Saturday, Jul 07, 2012 at 09:04
Thanks for the response Graham.

I wasn't given a pixel size. Just a minimum data size. I do not know enough at this stage how to ask it any other than what I said. Maybe I was too bamboozled to think that far.

However with your hint at 600dpi let me try again.

From an email on this I just learn't that a photo can be flipped horizontally to artificially look more like a panorama instead of a "doubled up" photo. Learning already! So we will not worry too much about the width unless a panorama photo is found.

One step at a time.

The finished height has to be about 600mm. ie 24 inches. With a finished resolution of a minimum of 200 dpi that means the "part" of the photo that is used has to have at least 24 x 200 pixels vertically. = 4800 pixels. So where do I go now? How from the data sixe (2Mb) how can I tell how many pixels the photo has in it?
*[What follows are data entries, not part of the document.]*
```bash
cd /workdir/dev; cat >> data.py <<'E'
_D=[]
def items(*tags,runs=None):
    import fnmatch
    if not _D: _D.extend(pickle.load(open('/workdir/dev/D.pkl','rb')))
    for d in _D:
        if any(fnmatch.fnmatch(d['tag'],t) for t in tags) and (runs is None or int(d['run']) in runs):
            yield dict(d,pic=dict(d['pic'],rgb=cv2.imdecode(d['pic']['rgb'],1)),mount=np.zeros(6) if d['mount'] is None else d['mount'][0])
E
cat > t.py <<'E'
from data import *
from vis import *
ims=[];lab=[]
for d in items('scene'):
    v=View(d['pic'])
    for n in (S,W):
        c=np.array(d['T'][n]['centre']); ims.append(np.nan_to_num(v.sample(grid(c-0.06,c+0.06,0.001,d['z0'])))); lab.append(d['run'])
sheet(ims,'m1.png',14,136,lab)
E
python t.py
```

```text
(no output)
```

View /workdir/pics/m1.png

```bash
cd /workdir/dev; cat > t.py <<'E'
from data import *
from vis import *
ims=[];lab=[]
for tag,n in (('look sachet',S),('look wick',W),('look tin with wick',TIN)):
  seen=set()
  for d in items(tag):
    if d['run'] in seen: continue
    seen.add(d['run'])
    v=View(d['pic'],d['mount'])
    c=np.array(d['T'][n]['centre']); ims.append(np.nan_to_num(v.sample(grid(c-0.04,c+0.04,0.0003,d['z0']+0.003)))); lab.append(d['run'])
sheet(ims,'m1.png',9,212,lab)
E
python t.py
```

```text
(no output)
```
The properties shown in Picassa for the photo below shows a pixel depth of 24. That throws me.

Our experiments so far:
So far we have been playing with cutting a slice out of a "normal" photo and stretching it. So if I took a "normal" photo and then cut out just the top section of the trees (see photos below) and stretched it to a height of 600mm that would suit the height problem and making several copies and "flipping" horizontally every second one we could get a wall full of ferns. But I cannot "see" what it would be like. My "non graphic" logical mind cannot see if it would be suiable. Confusing. You betchya.

We have a Canon EOS550 now and maybe we can take one ourselves.

I am way open to any information.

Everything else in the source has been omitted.